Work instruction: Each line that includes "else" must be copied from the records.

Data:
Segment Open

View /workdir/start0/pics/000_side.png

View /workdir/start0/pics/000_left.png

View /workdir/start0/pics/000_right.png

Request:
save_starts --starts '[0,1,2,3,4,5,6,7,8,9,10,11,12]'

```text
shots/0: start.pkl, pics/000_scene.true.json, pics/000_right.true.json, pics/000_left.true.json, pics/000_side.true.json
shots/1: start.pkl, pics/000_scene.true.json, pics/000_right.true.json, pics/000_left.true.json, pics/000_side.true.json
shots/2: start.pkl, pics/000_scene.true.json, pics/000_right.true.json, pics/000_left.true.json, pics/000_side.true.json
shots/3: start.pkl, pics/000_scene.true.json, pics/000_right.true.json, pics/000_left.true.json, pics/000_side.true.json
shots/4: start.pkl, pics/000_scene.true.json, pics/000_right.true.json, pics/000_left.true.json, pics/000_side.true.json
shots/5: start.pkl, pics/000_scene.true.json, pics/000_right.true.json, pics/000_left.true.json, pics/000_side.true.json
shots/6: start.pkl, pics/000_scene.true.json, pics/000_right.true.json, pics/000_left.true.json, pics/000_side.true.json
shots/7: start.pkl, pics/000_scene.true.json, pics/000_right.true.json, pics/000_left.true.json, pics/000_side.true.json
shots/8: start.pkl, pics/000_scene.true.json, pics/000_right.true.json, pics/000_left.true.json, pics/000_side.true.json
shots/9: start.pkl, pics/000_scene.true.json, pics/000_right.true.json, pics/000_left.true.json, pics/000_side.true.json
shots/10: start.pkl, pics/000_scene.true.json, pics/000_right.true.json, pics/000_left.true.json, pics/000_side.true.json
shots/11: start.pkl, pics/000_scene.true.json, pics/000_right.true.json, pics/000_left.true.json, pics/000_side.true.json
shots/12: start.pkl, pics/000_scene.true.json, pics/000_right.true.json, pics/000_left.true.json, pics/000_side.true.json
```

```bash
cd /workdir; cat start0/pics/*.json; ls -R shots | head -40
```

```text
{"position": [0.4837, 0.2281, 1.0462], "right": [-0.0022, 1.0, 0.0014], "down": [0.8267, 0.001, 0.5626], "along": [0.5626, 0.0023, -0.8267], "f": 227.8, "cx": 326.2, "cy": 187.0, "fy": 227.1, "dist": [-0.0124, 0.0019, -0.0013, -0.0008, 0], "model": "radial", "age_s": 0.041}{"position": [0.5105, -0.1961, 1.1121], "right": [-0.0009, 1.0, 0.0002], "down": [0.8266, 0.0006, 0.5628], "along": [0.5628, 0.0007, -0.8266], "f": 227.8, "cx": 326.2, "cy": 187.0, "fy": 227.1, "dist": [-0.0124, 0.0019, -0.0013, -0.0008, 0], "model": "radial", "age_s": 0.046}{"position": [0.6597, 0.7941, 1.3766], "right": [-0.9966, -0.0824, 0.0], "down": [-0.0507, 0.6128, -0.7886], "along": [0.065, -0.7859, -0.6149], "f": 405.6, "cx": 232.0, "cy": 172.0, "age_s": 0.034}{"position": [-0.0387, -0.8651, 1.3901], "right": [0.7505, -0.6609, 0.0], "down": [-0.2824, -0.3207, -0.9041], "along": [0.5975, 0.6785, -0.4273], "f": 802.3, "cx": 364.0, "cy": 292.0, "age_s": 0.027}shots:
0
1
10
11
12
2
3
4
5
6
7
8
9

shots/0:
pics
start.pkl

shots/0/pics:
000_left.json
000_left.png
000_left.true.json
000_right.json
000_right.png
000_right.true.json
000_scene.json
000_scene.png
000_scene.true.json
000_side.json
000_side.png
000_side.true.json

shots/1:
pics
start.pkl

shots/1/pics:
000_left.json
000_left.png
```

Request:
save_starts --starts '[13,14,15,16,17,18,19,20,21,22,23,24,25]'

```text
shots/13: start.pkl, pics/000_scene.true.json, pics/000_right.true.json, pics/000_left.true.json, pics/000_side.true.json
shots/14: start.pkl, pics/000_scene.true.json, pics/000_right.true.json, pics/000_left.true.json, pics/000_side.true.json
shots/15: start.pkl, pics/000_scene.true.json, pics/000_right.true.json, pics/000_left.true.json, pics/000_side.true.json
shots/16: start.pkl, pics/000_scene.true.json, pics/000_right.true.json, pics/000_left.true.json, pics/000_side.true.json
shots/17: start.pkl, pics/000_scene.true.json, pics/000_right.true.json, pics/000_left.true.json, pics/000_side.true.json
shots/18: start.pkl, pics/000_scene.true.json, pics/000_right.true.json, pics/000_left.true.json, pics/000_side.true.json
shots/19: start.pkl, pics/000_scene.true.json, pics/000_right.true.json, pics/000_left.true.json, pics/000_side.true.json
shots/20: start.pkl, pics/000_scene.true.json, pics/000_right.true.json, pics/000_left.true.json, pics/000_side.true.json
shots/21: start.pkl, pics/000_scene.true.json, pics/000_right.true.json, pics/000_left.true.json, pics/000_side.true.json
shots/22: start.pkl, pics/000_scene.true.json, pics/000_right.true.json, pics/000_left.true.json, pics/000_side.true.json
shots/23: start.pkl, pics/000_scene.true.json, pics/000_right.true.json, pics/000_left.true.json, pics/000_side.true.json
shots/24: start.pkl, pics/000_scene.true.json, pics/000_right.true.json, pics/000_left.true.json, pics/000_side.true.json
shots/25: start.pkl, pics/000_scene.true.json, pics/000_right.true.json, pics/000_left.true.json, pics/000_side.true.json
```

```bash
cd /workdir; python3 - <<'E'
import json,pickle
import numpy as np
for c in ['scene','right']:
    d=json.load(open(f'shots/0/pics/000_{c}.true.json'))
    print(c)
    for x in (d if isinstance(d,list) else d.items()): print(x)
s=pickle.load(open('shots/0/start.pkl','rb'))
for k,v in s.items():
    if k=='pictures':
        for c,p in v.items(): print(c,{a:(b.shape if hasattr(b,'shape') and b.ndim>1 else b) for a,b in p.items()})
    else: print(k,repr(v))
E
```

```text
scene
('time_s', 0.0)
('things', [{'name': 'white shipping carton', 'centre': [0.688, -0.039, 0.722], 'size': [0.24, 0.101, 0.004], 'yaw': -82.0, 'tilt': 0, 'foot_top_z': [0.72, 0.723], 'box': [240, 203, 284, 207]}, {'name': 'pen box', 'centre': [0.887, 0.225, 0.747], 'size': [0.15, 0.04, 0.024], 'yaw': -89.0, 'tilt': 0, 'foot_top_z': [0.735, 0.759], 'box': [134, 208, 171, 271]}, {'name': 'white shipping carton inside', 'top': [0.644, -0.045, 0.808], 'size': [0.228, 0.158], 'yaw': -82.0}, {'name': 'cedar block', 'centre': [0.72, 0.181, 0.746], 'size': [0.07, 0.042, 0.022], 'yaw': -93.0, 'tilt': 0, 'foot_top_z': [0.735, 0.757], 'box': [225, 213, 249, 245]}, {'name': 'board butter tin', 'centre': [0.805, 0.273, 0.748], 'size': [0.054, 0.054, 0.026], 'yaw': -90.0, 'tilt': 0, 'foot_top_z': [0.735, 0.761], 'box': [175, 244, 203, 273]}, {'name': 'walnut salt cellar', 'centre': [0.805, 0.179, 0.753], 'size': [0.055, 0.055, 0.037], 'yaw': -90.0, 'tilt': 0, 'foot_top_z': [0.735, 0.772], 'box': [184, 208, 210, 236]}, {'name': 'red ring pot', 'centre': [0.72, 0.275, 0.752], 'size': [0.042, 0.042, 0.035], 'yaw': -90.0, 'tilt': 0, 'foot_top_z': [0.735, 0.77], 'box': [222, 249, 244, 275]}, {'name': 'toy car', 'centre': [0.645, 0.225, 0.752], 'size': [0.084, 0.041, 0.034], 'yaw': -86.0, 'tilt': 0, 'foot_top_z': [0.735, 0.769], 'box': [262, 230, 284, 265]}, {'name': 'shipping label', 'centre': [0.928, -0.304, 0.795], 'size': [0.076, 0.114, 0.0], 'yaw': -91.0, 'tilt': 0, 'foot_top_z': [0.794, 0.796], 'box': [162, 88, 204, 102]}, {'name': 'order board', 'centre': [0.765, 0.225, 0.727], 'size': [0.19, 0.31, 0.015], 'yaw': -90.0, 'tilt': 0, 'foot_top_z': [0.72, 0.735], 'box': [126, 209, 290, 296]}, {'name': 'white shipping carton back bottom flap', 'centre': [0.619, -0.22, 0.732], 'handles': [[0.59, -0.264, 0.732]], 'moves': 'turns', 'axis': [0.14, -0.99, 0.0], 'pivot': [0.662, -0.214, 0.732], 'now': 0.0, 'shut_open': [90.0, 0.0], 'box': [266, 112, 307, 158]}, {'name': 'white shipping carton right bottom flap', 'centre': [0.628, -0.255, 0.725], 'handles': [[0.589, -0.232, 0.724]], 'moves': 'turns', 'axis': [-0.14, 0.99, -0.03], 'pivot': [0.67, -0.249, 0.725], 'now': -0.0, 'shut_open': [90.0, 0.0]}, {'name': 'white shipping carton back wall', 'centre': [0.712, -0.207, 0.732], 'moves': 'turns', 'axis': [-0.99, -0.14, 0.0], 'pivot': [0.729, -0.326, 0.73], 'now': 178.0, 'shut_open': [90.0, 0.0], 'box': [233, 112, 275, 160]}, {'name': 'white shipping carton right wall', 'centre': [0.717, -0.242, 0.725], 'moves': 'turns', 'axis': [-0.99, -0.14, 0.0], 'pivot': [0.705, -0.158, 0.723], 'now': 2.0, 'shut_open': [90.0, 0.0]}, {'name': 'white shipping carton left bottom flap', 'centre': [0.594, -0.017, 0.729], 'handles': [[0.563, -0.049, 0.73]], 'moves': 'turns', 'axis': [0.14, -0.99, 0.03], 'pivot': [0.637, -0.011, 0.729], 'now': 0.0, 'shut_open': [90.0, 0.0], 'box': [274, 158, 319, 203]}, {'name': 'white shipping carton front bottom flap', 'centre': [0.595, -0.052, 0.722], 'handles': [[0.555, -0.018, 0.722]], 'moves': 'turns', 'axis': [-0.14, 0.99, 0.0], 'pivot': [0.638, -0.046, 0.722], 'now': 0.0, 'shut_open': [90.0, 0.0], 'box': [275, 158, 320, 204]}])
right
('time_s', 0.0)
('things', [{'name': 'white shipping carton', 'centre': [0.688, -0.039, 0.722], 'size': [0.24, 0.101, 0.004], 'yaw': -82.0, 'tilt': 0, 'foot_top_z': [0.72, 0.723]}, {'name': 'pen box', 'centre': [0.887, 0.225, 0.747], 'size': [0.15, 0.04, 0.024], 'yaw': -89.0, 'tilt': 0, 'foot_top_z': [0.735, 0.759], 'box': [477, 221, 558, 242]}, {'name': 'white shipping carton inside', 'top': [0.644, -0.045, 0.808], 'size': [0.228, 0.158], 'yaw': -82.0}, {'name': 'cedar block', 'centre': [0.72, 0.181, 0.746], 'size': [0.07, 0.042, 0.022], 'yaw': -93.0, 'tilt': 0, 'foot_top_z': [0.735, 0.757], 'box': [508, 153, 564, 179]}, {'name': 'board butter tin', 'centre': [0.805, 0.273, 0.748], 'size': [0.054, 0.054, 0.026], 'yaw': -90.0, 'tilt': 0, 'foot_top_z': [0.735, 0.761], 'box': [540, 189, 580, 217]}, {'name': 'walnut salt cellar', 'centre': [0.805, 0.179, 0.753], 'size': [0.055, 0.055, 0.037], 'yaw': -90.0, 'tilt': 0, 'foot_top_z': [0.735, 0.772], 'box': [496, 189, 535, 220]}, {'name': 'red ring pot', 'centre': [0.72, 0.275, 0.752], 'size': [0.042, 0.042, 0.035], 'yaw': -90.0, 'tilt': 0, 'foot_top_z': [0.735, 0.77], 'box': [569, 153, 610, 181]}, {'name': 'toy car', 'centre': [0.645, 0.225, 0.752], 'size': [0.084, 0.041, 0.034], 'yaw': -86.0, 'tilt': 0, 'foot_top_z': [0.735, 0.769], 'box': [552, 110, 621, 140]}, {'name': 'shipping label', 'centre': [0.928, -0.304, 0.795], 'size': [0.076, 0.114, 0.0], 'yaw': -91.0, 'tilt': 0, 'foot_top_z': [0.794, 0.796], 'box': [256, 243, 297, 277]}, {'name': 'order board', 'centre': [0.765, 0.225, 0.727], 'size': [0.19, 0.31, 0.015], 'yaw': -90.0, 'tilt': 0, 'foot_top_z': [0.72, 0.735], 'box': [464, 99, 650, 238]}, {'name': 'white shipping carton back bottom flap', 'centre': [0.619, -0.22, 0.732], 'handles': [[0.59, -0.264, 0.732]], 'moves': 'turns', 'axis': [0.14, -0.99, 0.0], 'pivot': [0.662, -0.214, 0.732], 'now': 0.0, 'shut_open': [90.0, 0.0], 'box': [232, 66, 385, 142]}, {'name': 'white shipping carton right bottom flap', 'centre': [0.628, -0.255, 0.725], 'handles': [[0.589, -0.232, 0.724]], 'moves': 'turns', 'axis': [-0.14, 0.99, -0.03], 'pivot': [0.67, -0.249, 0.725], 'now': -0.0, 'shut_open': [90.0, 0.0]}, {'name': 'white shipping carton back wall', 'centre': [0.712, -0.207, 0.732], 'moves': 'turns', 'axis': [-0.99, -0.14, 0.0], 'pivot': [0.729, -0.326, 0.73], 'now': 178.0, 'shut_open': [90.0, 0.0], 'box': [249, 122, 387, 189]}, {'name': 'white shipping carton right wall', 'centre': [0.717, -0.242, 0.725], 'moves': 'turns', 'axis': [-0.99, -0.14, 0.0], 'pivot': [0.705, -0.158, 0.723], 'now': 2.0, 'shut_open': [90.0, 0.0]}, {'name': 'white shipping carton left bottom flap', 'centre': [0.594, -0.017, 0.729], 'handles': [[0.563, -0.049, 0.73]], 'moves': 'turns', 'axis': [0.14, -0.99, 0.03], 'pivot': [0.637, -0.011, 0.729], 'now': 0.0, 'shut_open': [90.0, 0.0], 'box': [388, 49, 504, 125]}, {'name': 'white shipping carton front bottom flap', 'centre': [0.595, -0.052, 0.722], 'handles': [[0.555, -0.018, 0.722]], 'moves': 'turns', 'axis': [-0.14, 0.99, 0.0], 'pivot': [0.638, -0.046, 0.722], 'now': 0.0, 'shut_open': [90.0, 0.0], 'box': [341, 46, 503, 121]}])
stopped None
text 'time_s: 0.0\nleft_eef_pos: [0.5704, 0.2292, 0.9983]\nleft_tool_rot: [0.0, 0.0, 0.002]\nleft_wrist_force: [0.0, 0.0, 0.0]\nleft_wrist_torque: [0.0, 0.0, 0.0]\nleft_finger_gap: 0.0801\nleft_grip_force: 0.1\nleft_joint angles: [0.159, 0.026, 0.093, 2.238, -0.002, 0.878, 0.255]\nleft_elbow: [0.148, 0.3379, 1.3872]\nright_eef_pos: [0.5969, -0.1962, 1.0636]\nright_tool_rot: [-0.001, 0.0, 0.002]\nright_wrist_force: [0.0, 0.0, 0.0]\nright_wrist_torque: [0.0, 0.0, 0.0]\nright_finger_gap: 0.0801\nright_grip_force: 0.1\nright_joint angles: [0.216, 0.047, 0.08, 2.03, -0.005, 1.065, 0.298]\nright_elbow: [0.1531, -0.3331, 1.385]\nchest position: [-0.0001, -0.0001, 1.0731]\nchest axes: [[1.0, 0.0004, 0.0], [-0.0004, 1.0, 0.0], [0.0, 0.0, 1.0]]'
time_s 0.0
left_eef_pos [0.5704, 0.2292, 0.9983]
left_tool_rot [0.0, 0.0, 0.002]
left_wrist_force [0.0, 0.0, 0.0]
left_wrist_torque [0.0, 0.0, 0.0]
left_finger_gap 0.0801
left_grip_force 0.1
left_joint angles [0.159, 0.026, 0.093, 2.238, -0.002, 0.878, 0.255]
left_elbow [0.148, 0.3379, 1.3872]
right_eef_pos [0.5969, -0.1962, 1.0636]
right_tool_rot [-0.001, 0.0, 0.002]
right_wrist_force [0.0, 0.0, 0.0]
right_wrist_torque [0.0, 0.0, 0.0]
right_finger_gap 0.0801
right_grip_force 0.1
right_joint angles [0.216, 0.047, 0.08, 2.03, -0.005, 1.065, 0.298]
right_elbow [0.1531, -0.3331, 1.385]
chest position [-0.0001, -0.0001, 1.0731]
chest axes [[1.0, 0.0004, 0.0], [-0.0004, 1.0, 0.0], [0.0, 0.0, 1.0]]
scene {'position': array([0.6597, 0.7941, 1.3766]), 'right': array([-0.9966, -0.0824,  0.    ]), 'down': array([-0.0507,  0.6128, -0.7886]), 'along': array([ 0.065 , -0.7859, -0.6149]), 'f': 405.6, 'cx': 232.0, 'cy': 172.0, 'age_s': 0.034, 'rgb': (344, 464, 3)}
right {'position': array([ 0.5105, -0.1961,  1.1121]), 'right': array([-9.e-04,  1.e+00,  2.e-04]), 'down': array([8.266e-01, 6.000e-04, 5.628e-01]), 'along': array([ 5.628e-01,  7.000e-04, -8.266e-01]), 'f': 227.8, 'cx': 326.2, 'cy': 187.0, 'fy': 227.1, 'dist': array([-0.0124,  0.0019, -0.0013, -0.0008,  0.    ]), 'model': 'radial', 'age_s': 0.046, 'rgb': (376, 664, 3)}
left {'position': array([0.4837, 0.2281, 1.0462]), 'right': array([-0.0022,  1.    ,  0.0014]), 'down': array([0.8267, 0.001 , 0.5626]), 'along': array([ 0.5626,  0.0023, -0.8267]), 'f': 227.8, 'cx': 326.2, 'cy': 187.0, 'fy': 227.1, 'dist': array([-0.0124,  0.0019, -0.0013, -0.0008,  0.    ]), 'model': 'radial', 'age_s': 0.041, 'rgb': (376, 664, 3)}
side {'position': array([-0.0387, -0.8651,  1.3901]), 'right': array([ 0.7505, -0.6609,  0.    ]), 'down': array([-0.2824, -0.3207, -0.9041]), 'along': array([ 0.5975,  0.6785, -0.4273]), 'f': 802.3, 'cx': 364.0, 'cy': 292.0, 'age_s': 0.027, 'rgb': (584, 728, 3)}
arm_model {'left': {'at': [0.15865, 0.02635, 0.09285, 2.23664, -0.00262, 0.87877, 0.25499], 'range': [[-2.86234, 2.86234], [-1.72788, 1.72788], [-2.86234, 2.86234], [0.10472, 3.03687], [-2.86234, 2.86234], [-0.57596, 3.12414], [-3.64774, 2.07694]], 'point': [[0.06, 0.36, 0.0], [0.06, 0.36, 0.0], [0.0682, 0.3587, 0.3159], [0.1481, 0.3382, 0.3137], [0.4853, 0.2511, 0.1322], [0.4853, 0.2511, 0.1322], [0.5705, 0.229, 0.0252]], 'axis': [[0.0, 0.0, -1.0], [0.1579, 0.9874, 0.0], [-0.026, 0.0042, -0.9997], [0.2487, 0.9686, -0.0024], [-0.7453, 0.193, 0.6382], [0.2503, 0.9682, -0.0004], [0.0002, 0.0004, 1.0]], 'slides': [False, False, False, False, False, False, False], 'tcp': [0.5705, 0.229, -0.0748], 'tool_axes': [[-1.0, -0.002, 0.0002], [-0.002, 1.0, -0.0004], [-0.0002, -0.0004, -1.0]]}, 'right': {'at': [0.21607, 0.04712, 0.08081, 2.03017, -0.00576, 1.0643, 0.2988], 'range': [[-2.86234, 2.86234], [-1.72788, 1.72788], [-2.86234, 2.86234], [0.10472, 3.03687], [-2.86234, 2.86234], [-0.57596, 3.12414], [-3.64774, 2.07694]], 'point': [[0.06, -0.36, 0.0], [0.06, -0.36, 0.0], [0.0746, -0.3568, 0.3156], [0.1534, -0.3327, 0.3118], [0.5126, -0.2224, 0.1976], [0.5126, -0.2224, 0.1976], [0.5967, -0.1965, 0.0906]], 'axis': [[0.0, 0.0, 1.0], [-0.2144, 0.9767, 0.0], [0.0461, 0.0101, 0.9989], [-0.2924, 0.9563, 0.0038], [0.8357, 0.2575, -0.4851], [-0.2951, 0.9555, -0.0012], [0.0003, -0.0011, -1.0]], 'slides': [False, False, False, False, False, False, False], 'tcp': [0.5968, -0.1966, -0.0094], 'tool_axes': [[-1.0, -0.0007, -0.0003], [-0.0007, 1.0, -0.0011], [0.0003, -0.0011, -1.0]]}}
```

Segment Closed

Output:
    for x in (d if isinstance(d,list) else d.items()): print(x)
        for c,p in v.items(): print(c,{a:(b.shape if hasattr(b,'shape') and b.ndim>1 else b) for a,b in p.items()})
    else: print(k,repr(v))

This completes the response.